The victim did not tell anybody else about the assaults until she was in the fourth grade, when she told a classmate, A, that her father was touching her inappropriately. Later, in the sixth grade, the victim also told A that she feared she was pregnant. When asked by A whom she thought the father was, the victim said it was [Salgado]. Because the victim requested that A keep her secret, A did not tell anybody about the victim's disclosures. Following the victim's birthday in February, 2003, the victim also disclosed to her classmate, B, that [Salgado] had molested her a few days earlier. At about the same time, in late February, 2003, the victim and [Salgado] were engaged in a dispute over her telephone privileges. During this same period, [Salgado] also was engaged in a dispute with the victim's older sister.

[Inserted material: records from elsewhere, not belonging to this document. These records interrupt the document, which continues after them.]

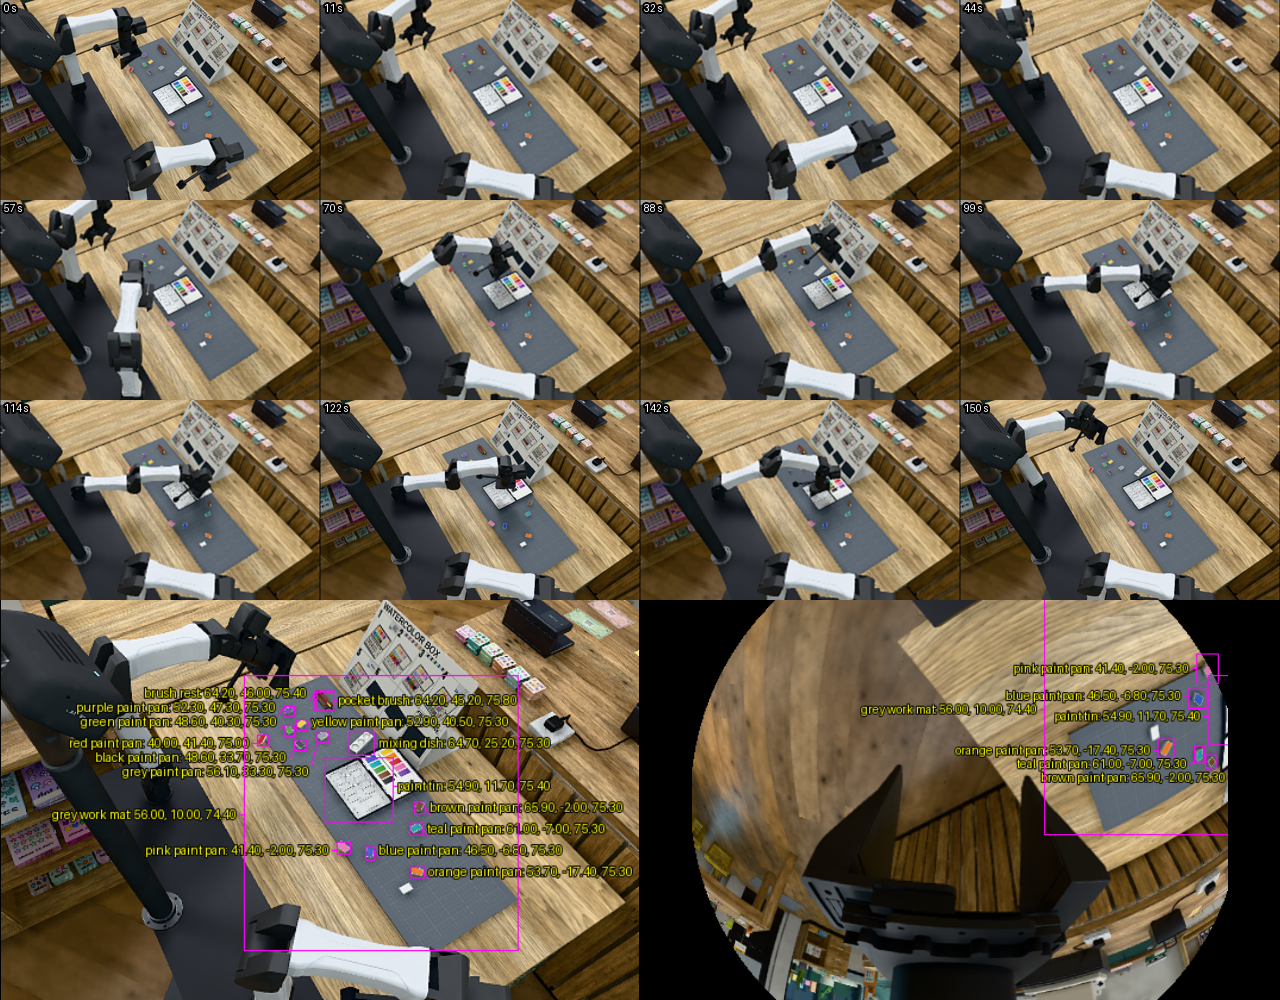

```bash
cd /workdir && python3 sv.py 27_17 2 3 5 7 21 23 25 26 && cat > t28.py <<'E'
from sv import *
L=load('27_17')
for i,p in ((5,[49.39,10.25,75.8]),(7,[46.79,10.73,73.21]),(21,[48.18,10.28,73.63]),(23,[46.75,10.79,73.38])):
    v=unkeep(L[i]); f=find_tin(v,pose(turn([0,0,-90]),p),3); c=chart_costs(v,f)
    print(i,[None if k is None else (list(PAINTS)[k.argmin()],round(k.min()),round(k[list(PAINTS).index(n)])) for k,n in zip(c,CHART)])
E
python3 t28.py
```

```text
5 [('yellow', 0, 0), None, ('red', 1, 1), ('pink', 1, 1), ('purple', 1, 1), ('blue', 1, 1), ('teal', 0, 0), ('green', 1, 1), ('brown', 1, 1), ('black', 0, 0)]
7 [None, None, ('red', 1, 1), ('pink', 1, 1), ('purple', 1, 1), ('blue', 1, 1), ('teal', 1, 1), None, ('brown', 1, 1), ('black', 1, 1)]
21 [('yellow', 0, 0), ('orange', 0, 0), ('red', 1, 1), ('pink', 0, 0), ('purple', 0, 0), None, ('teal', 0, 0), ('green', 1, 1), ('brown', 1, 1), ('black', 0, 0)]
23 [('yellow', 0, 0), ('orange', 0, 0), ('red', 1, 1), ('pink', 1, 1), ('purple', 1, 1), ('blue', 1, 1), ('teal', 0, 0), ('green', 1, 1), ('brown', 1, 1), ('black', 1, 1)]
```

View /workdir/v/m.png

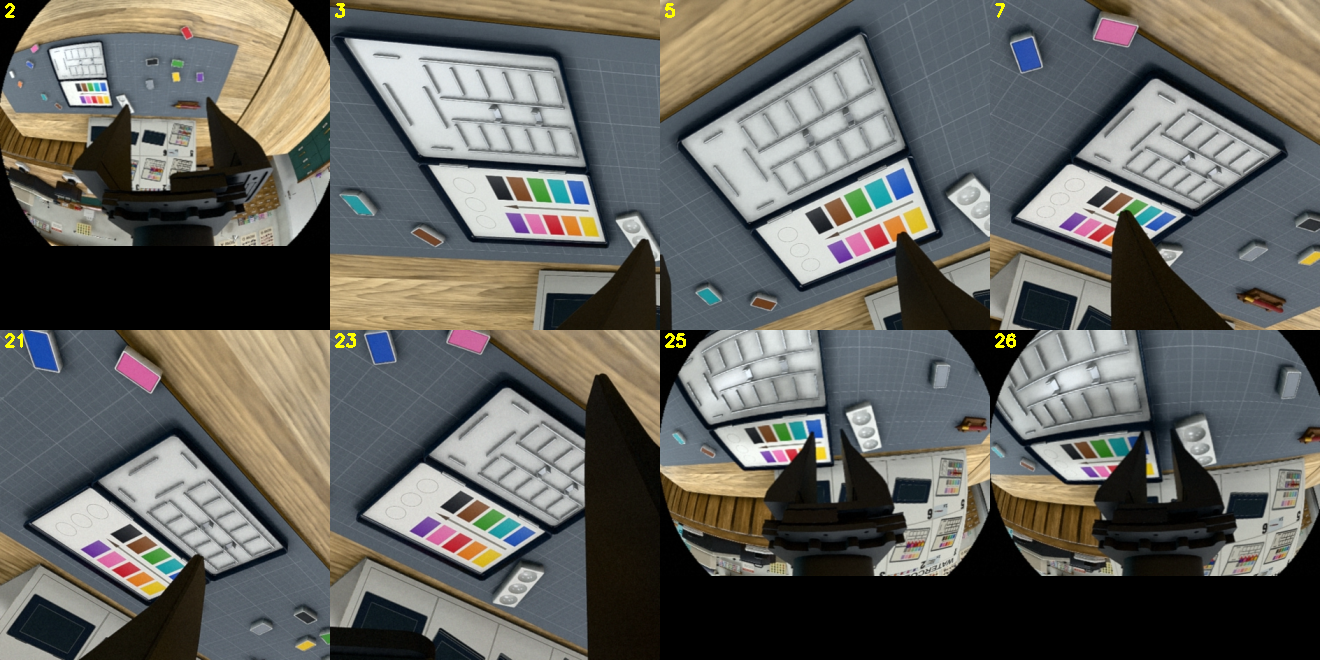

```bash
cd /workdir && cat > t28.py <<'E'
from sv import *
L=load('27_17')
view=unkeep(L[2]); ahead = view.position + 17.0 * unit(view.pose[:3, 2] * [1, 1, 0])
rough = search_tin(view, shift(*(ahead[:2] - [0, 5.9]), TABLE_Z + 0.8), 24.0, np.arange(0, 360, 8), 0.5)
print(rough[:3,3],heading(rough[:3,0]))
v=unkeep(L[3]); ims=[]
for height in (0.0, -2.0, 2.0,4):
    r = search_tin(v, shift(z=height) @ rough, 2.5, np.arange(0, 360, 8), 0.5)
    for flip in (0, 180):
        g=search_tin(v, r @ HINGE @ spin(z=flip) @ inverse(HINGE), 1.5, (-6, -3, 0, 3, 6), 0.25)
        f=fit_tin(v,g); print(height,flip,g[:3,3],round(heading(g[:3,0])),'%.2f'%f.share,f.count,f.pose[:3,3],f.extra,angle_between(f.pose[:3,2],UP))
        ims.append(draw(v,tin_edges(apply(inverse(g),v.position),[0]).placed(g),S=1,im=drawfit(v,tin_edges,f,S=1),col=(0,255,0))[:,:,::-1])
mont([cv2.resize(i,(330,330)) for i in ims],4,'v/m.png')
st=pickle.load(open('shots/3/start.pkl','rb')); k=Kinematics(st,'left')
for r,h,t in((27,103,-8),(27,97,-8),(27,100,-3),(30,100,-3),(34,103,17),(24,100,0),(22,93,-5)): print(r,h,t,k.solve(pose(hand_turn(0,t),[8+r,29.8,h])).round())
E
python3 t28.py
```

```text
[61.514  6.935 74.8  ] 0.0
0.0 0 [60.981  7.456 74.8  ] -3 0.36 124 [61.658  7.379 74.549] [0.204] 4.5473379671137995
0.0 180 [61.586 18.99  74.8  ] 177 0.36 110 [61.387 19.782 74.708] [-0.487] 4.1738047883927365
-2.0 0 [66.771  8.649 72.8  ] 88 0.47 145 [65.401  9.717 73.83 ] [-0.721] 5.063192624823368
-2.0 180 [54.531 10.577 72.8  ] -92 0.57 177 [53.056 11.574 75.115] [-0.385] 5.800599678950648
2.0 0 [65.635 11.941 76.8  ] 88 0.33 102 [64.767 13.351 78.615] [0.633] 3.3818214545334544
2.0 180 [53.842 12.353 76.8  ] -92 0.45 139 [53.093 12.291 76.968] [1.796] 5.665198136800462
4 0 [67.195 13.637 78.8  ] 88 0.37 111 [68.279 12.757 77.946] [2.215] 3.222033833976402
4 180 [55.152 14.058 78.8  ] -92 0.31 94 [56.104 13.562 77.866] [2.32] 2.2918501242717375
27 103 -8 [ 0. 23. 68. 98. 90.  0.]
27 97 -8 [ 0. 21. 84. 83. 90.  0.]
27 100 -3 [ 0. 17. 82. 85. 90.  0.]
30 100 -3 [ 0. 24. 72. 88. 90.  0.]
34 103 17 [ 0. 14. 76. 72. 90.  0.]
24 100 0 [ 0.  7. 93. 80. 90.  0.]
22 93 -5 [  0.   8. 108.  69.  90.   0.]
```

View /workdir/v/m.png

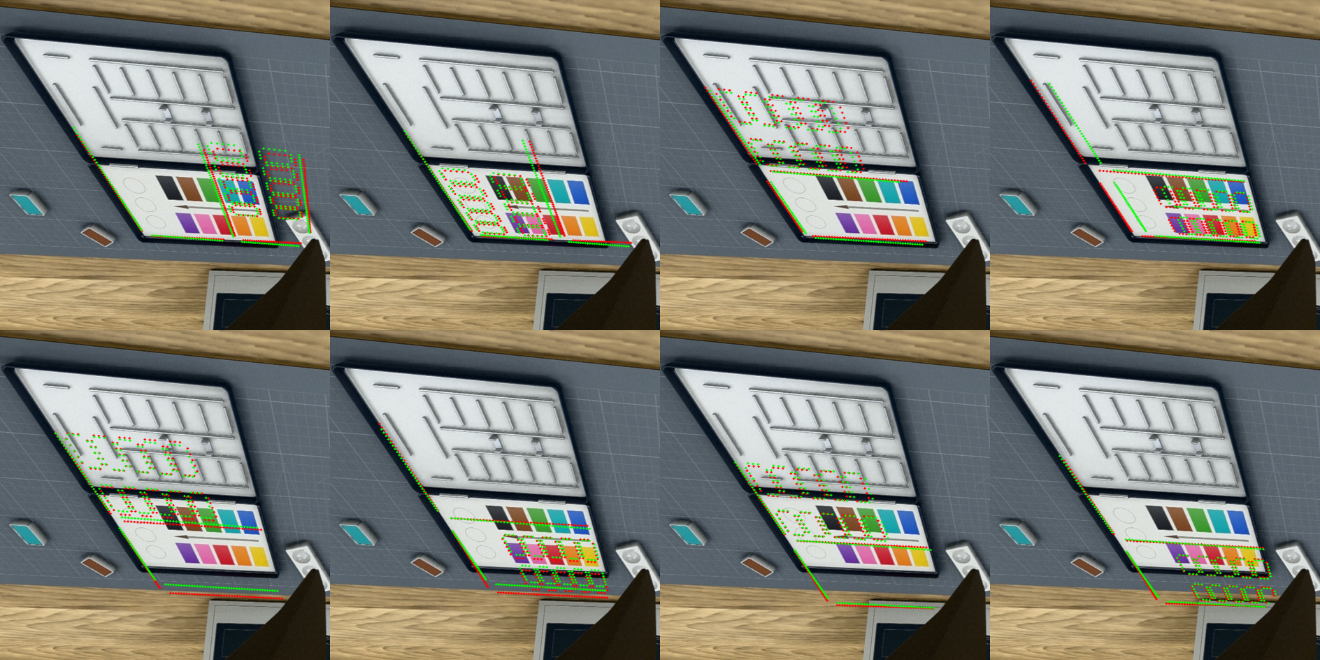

On March 3, 2003, the Monday following her disclosure to B, the victim told her sixth grade teacher that “since I was four years old, my father has been touching me in inappropriate places.” The teacher had the victim repeat her disclosure to the school nurse; the teacher and the nurse then notified the department of children and families (department), which, in turn, called the local police. A police detective then arrived at the school and took the victim's signed statement.

1 Information pertaining to this case may be found on the State of Connecticut Judicial Branch website at: http://civilinquiry.jud.ct.gov/CaseDetail/PublicCaseDetail.aspx?DocketNo=TSRCV174009141S (last visited November 17, 2020). 3 Shortly thereafter, [Salgado] was arrested, and the department referred the victim to the Yale–New Haven Hospital child sexual abuse evaluation program (Yale Clinic) for a medical evaluation.

Marcial S., 104 Conn. App. at 362-63, 935 A.2d at 156.

Applicable Law The Antiterrorism and Effective Death Penalty Act of 1996 (AEDPA) imposes a one-year statute of limitations on the filing of a federal petition for a writ of habeas corpus challenging a state court judgment of conviction. See 28 U.S.C. § 2244(d)(1). As relevant here, a state prisoner seeking federal habeas relief must file his petition within one year of “(A) the date on which the judgment becomes final by the conclusion of direct review or the expiration of the time for seeking such review.” 28 U.S.C. § 2244(d)(1)(A).2 The limitations period may be tolled for the period “during which a properly filed” state habeas petition or other motion, application or petition for collateral review “is pending.” See 28 U.S.C. § 2244(d)(2). The one-year statute of limitations set forth in 28 U.S.C. § 2244(d)(1) may also be equitably tolled, but only in extraordinary and limited circumstances. See Holland v. Florida, 560 U.S. 631, 645 (2010) (holding that equitable tolling applies to section 2244(d) because, inter alia, it is a statute of limitations and not a jurisdictional requisite); Harper v. Ercole, 648 F.3d 132, 136 (2d Cir.